In the three patients included in a phase I clinical trial (NCT01421524), we report the immunomodulatory effects and efficacy of CC-122, a novel pleiotropic pathway modifier compound originally developed for broad diffuse large B-cell lymphoma (DLBCL). The chemical structure of CC-122 includes the glutarimide moiety that is known to modulate the immune response. The immunomodulatory agents including lenalidomide represent a promising therapeutic strategy targeting tumors in B-cell lymphoid malignancies. We observed that CC-122 might regulate the NK phenotype and its activity due to the reduced accumulation of myeloid-derived suppressor cell and eventually decrease the Tregs subsets. Finally, the activation of T cells through co-stimulatory molecule (CD28) was detected as a delayed CC-122 effect. In this context, CC-122 arises as an alternative option for DLBCL patients refractory to the traditional chemotherapeutic agents.

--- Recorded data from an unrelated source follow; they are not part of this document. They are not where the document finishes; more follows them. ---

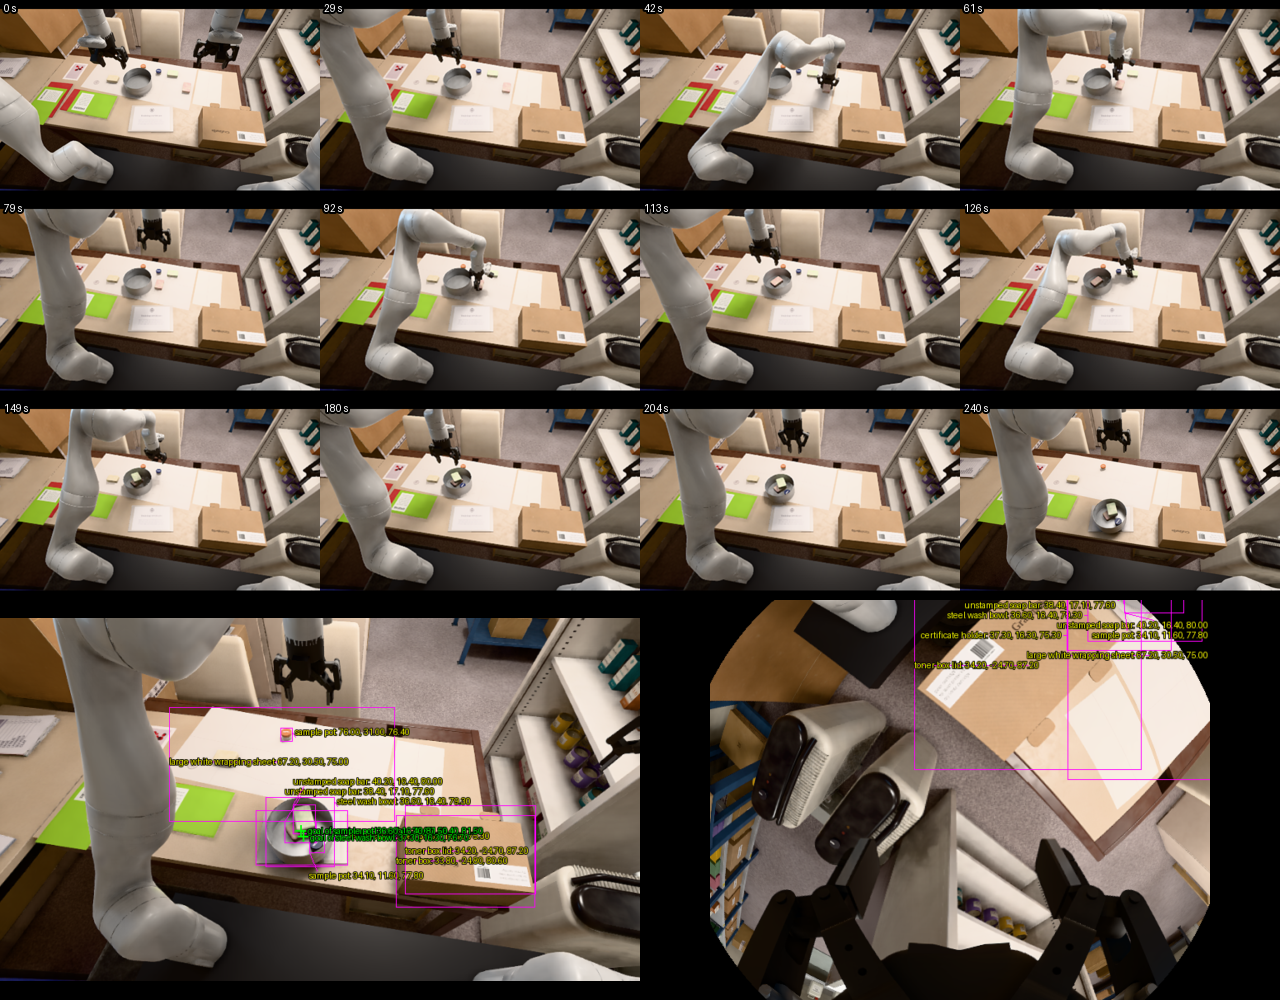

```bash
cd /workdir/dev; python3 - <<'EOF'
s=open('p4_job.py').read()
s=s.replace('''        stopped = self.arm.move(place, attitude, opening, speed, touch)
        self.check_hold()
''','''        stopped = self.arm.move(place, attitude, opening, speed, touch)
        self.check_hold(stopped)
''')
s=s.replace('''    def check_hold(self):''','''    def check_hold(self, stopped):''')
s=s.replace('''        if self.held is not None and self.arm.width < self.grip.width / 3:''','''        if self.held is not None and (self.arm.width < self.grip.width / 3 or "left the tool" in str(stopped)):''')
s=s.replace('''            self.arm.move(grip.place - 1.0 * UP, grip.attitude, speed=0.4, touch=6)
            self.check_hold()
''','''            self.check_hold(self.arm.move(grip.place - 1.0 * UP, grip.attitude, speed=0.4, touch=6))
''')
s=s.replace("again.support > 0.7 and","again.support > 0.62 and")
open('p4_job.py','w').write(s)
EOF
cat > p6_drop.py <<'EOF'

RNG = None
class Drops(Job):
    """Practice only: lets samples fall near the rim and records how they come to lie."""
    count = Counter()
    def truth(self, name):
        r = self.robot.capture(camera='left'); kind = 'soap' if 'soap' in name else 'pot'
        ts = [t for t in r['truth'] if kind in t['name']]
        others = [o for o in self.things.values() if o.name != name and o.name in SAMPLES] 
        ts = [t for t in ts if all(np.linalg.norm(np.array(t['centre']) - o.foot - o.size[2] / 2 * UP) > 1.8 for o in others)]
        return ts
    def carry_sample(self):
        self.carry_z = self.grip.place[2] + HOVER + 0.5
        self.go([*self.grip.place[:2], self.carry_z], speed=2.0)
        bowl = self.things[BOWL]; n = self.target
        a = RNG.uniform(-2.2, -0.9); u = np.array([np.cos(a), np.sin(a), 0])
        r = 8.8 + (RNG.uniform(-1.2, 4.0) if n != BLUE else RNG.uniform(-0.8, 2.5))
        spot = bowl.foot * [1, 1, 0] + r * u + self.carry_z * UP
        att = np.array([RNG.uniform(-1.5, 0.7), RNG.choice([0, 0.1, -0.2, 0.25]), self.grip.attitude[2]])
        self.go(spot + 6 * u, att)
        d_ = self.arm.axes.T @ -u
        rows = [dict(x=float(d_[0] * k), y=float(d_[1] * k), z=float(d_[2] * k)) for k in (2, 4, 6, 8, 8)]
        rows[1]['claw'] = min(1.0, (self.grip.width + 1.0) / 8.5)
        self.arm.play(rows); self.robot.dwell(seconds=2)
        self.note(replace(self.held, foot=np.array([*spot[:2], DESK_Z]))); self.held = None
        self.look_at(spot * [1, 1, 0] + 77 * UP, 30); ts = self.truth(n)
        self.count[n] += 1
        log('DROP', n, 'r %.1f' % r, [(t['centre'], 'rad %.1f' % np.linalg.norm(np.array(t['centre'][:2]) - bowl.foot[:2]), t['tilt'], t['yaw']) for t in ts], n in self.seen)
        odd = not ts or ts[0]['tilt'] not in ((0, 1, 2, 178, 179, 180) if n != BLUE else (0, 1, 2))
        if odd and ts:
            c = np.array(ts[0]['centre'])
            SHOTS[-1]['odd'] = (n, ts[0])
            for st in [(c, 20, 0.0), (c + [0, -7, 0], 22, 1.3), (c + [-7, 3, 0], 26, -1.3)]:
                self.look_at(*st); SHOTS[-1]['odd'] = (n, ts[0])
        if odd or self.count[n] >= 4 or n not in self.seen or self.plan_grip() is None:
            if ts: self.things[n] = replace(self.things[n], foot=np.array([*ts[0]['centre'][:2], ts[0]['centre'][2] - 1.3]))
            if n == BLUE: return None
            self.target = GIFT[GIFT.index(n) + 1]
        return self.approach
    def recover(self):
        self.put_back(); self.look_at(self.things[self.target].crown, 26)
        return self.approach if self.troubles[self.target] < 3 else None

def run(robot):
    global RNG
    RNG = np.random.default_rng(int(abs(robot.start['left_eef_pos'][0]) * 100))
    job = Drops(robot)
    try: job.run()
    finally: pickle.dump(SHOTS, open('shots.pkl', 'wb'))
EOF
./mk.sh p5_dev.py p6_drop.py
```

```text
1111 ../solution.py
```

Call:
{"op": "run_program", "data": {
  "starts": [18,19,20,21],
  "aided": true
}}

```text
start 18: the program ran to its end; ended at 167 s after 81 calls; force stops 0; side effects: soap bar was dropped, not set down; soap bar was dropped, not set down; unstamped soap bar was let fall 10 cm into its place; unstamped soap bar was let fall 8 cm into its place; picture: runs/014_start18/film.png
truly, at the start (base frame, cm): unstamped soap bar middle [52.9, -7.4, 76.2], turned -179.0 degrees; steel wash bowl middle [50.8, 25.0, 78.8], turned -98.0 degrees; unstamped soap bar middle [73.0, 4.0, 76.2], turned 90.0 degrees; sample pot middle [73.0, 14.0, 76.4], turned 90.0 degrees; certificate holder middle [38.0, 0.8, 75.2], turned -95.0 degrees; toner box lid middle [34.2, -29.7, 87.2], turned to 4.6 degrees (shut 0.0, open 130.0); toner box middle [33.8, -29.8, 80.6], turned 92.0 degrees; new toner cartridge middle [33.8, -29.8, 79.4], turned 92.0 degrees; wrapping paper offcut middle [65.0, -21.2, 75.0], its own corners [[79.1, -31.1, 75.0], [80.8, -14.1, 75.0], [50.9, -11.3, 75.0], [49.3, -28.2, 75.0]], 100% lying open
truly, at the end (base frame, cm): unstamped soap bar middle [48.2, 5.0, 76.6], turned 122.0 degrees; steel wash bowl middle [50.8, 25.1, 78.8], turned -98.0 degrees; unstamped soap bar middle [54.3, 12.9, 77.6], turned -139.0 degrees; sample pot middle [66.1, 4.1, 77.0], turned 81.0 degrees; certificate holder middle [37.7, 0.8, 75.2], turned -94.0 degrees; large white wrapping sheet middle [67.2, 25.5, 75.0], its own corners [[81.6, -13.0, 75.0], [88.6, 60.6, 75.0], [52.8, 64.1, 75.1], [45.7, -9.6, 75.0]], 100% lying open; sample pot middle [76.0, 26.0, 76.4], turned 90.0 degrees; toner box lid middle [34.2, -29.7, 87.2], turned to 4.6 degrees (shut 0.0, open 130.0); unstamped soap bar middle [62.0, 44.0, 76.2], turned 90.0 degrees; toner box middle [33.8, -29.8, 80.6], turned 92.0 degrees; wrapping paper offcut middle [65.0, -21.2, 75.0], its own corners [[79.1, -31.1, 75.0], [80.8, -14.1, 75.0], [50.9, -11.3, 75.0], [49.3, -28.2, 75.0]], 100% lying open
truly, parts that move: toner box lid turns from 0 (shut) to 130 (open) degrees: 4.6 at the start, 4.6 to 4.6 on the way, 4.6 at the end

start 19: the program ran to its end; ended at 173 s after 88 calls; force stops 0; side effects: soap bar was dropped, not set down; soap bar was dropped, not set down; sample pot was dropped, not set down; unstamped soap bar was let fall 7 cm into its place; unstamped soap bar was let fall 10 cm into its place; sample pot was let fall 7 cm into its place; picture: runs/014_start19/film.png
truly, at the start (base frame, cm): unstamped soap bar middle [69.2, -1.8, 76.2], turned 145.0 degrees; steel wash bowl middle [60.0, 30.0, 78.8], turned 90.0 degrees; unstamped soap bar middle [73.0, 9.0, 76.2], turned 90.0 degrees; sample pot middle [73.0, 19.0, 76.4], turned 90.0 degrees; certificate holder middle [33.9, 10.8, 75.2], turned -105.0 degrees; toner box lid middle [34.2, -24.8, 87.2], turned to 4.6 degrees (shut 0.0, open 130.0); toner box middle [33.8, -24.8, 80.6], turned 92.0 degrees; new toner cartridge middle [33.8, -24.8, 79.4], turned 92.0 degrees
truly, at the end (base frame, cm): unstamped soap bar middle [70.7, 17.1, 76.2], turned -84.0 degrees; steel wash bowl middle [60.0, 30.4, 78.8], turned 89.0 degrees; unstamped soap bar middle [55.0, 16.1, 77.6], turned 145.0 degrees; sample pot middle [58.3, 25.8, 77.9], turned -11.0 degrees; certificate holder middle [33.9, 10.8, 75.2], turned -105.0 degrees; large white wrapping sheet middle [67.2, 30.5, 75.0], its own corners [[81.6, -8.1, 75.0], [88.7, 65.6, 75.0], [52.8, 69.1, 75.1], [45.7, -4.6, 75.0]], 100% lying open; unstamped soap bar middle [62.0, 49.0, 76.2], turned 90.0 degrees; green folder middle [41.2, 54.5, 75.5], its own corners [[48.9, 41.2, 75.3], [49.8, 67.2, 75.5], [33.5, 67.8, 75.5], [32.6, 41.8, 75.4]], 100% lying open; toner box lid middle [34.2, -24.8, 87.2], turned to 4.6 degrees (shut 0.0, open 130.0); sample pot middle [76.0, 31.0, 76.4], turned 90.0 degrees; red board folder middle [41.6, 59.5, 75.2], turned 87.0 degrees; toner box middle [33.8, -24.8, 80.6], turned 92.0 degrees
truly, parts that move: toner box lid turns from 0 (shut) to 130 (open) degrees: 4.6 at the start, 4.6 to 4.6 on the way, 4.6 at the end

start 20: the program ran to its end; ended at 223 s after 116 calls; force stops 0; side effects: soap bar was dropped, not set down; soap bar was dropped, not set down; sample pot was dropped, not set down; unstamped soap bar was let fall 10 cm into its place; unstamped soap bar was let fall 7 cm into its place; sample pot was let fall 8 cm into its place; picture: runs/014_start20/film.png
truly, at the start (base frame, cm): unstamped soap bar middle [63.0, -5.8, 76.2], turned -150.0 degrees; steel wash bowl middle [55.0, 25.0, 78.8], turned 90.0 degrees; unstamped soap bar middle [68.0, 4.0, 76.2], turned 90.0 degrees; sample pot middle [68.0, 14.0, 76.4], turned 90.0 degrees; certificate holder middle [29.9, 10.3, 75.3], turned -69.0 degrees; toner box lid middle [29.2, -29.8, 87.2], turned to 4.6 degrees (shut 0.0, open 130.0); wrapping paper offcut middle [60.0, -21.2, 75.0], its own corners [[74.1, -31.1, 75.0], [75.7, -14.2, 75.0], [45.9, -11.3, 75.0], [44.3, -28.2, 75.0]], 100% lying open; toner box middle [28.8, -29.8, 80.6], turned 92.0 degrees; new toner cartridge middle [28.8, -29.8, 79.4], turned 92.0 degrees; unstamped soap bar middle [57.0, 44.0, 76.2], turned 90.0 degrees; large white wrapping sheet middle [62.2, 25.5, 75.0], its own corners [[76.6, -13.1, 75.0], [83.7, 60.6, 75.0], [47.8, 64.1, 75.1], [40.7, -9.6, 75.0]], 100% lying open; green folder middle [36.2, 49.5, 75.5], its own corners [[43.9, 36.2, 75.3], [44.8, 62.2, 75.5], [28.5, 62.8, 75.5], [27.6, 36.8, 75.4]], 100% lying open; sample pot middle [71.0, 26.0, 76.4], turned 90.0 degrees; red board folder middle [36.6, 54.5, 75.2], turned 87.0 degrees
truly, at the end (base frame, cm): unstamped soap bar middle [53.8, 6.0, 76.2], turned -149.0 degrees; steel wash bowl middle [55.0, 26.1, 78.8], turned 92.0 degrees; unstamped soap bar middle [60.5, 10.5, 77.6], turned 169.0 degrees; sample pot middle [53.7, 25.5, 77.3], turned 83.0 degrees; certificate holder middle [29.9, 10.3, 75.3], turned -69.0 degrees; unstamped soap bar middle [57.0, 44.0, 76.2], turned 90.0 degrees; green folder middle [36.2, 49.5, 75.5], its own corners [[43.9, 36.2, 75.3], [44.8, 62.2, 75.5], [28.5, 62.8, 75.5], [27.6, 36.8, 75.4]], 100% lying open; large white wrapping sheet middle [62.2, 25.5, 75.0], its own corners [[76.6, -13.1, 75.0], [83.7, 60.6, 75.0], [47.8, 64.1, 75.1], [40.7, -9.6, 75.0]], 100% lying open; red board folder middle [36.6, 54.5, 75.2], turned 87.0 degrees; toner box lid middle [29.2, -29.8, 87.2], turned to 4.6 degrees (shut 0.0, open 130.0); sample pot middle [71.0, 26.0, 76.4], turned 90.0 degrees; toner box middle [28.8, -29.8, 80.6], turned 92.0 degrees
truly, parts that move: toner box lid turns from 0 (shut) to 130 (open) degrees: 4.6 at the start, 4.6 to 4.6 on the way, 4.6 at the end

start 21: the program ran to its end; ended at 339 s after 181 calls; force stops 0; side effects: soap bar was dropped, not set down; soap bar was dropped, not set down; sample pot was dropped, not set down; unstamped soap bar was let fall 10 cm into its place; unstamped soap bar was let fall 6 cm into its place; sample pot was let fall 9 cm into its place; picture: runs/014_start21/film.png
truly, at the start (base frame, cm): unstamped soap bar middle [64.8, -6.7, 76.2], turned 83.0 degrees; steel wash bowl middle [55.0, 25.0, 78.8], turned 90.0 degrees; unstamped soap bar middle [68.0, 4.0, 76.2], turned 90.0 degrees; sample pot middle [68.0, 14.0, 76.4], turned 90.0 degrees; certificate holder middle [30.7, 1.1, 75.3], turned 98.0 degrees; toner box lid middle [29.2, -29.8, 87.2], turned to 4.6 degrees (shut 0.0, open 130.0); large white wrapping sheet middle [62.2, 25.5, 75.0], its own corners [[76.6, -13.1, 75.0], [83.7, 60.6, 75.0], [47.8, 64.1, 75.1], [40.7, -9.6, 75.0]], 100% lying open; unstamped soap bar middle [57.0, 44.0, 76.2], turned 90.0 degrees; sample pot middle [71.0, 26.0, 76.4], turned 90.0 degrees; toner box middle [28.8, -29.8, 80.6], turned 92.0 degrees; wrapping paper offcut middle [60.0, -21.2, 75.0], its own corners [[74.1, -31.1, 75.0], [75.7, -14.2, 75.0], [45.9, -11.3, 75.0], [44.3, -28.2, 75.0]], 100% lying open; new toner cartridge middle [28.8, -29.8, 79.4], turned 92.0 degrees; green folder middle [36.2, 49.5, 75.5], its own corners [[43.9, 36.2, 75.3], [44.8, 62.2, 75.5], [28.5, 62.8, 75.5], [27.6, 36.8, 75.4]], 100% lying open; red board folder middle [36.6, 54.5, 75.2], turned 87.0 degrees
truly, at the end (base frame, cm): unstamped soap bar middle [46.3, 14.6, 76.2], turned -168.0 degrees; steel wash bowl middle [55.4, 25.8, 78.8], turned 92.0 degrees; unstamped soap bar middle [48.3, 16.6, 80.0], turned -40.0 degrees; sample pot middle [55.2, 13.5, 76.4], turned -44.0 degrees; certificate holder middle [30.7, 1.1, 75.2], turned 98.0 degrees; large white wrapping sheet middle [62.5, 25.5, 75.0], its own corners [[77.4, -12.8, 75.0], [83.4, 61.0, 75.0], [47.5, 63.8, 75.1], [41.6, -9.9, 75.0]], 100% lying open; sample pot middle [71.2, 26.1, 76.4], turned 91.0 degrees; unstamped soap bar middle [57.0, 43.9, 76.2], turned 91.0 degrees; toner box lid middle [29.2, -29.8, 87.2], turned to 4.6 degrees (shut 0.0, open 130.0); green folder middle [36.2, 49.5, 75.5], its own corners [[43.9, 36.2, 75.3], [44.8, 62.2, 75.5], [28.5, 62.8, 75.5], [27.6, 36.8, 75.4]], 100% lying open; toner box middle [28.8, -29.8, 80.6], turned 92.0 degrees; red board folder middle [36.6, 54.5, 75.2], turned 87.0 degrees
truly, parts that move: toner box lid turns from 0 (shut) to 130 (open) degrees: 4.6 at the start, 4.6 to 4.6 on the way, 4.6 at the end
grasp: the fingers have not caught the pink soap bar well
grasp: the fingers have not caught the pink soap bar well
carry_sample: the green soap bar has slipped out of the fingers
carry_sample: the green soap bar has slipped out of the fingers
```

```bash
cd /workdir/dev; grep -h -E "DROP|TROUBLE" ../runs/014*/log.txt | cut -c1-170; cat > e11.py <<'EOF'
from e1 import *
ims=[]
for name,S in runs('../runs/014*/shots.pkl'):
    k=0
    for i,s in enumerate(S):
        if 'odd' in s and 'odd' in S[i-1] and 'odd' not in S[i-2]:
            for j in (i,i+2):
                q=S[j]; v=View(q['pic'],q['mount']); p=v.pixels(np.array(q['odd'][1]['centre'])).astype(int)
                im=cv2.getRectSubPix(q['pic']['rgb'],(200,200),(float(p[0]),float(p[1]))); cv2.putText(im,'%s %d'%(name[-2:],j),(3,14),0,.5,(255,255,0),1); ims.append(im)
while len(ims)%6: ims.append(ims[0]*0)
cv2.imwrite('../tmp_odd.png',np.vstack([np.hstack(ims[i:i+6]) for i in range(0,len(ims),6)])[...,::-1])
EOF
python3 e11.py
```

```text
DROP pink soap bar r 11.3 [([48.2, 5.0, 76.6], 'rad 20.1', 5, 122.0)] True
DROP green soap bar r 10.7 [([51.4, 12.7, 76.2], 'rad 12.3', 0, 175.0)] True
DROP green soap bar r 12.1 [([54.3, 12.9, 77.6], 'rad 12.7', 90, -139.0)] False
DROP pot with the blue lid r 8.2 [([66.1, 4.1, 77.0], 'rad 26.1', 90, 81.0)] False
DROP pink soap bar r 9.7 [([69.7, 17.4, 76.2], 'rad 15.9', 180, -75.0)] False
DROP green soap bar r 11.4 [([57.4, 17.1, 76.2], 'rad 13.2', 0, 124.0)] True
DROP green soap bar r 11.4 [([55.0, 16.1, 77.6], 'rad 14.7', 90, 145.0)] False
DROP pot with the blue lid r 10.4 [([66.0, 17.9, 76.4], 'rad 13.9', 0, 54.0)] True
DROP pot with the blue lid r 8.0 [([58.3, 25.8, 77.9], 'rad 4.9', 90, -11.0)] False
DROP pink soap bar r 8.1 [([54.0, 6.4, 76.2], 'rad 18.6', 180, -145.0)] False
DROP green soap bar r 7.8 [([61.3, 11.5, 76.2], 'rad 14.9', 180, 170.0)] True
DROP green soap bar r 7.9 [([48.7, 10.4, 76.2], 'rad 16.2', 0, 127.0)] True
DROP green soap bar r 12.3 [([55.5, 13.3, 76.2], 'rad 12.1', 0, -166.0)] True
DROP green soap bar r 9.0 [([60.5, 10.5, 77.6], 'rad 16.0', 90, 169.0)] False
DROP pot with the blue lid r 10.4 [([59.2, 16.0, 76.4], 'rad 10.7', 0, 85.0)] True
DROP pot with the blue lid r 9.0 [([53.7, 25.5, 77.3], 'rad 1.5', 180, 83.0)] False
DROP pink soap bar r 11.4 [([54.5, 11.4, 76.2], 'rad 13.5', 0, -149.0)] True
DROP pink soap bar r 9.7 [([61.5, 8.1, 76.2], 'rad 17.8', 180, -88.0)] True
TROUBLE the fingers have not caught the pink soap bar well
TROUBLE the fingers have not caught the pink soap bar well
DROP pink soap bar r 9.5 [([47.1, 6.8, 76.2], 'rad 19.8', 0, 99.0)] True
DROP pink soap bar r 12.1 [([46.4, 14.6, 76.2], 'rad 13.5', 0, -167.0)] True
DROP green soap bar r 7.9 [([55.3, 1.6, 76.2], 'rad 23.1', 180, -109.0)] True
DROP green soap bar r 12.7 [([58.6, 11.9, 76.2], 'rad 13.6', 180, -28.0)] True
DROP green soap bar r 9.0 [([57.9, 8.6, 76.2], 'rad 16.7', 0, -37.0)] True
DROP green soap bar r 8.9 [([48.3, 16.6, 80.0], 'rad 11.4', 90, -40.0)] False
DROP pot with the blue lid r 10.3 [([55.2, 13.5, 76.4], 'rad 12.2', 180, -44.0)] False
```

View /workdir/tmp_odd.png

Keywords: CC-122 treatment; DLBCL patients; immune response.

Figures

Figure 1.

Cytotoxic subsets features PBMCs were isolated from five healthy volunteers (black dots) and three patients with DLBC (white square: patient 1; black triangle: patient 2; and white triangle: patient 3) at baseline (T = 0), 4 h (T = 4 h), 7 d (T = 7 d), and 30 d (T = 30 d) after initiation treatment and analyzed by flow cytometry. (A) Percentage distribution of CD3−CD56+ on total NK cells (left) and CD3−CD56+CD16+ (middle) and CD3−CD562+CD16− (right) on total gated NK cells are shown. (B) Cytotoxic activity by europium–TDA-release assay after 2 h of incubation with K562 as target cells. Percentages of lysis are shown at different NK:K562 ratios. (C) NKG2D Mean of Intensity Fluorescence of gated CD3−CD56+ total NK cells. (D) Expression of GrB on CD3−CD56+CD16+ (left) and CD3−CD56+CD16− (right) of gated total NK cells. Percentage of GrB+ cells are shown in the both panels. *p < 0.05, **p < 0.001, ***p < 0.0001, by two-tailed unpaired Student's t test compared with HV.

Figure 2.

Immunosuppresive cells and immune adaptive activation PBMCs were isolated from five healthy volunteers (black dots) and three patients with DLBC (white square: patient 1; black triangle: patient 2; and white triangle: patient 3) at baseline (T = 0), 4 h (T = 4 h), 7 d (T = 7 d), and 30 d (T = 30 d) after initiation treatment and analyzed by flow cytometry. (A) Percentage distribution of CD14+DR−/low on total CD14+ is shown. (B) TGFβ expression analysis of adherent PBMCs (CD14+) by qPCR. (C) Tregs percentage of total CD4+ lymphocytes. (D) CD8+CD28+ cell percentages of gated CD8+ (E) γδ+CD28+ cell percentages of gated γδ+ and (F) CD3+CD56+ cell percentages of total lymphocytes. *p < 0.05, **p < 0.001, ***p < 0.0001, by two-tailed unpaired Student's t test compared with HV.